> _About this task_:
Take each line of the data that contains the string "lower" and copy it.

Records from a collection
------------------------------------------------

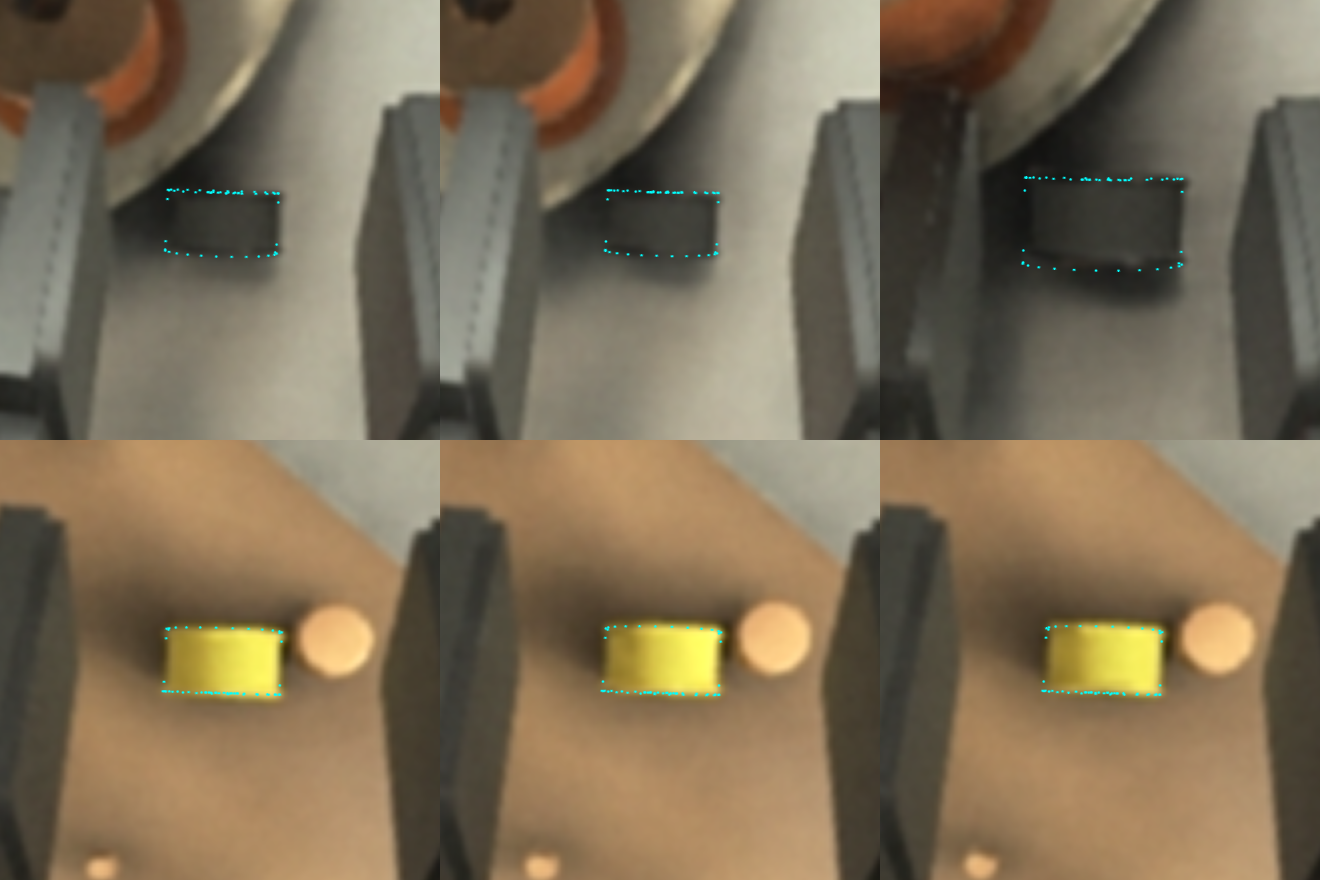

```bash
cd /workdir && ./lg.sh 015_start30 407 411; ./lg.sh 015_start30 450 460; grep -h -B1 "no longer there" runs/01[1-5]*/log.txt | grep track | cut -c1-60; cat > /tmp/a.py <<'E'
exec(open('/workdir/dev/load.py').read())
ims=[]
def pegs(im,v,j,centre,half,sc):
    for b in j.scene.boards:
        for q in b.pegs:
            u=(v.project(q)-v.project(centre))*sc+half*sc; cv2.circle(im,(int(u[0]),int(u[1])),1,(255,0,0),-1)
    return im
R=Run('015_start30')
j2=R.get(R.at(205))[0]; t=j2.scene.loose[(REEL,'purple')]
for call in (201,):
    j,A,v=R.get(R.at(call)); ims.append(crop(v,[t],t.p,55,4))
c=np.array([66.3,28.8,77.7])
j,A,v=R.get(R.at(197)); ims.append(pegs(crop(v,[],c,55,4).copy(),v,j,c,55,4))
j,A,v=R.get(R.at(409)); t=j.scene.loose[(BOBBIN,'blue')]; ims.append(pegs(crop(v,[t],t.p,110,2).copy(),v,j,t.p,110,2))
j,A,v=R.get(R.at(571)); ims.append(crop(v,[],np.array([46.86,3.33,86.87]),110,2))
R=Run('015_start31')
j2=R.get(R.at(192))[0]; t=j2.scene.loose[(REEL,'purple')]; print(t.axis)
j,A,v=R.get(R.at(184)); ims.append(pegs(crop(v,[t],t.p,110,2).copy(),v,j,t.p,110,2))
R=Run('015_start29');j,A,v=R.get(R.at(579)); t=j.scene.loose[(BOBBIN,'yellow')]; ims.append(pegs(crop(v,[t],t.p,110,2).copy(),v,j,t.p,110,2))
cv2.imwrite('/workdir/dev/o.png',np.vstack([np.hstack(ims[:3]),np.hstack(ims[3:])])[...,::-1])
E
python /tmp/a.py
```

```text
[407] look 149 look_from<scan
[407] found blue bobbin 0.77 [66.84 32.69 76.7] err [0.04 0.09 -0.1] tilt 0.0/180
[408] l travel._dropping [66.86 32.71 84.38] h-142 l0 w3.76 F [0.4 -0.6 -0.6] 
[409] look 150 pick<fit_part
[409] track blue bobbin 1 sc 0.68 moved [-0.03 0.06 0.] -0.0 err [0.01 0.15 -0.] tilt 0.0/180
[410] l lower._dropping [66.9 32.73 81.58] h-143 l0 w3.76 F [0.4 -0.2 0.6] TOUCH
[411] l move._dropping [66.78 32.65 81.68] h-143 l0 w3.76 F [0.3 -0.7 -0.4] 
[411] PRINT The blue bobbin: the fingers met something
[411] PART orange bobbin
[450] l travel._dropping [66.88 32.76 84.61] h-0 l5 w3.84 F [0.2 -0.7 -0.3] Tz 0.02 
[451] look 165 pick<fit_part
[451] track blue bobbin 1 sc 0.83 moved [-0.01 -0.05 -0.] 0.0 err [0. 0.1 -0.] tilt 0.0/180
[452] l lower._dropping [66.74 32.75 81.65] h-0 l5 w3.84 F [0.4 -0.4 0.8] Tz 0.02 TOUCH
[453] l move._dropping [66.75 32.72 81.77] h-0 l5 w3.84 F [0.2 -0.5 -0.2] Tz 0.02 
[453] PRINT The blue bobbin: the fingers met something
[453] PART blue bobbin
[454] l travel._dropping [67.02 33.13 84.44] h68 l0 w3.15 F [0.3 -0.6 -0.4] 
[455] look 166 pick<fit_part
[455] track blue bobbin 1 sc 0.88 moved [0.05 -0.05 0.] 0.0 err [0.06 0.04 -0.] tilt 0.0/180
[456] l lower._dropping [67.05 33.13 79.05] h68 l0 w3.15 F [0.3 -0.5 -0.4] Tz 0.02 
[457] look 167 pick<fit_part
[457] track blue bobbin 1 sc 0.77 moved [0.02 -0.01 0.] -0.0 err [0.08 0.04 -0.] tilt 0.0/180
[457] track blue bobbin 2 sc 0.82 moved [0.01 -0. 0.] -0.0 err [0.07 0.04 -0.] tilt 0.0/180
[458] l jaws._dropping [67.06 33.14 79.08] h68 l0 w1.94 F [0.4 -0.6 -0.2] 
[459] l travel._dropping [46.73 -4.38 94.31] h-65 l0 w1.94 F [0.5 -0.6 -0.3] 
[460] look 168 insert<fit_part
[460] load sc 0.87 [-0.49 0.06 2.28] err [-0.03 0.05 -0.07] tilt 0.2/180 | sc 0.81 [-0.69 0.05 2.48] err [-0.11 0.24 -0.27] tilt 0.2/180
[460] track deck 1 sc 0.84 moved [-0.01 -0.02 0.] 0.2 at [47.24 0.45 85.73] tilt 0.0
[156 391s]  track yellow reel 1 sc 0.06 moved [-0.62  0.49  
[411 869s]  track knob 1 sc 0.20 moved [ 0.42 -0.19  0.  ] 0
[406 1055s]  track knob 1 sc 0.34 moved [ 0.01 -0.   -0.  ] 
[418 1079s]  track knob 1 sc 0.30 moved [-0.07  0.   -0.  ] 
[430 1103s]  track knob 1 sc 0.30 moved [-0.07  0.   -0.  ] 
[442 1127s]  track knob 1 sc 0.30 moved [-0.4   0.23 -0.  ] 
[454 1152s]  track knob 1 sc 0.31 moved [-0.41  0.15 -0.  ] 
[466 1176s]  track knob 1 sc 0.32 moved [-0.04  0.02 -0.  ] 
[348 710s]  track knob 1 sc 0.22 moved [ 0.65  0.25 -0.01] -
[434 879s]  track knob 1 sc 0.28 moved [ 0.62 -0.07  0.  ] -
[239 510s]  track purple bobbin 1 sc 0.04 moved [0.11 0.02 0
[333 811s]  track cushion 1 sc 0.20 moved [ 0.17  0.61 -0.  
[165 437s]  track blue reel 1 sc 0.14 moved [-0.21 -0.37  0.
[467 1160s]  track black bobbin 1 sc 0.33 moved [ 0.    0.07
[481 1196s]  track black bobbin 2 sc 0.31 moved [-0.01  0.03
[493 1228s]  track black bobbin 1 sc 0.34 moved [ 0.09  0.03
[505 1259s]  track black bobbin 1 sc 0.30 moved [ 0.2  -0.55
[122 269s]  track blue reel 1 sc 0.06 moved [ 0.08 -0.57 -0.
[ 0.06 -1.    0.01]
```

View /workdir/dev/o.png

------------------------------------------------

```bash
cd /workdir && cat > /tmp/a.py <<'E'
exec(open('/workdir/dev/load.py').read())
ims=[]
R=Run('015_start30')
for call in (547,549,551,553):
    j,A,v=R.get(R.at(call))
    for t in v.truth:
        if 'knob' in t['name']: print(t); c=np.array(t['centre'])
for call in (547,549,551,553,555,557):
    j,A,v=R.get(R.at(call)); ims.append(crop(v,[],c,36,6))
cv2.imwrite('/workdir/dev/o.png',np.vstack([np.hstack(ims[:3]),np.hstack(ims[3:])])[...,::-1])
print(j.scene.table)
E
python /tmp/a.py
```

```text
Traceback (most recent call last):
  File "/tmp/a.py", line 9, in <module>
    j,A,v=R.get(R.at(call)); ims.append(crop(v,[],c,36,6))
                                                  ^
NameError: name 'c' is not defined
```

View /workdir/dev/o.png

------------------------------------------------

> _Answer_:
[410] l lower._dropping [66.9 32.73 81.58] h-143 l0 w3.76 F [0.4 -0.2 0.6] TOUCH
[452] l lower._dropping [66.74 32.75 81.65] h-0 l5 w3.84 F [0.4 -0.4 0.8] Tz 0.02 TOUCH
[456] l lower._dropping [67.05 33.13 79.05] h68 l0 w3.15 F [0.3 -0.5 -0.4] Tz 0.02 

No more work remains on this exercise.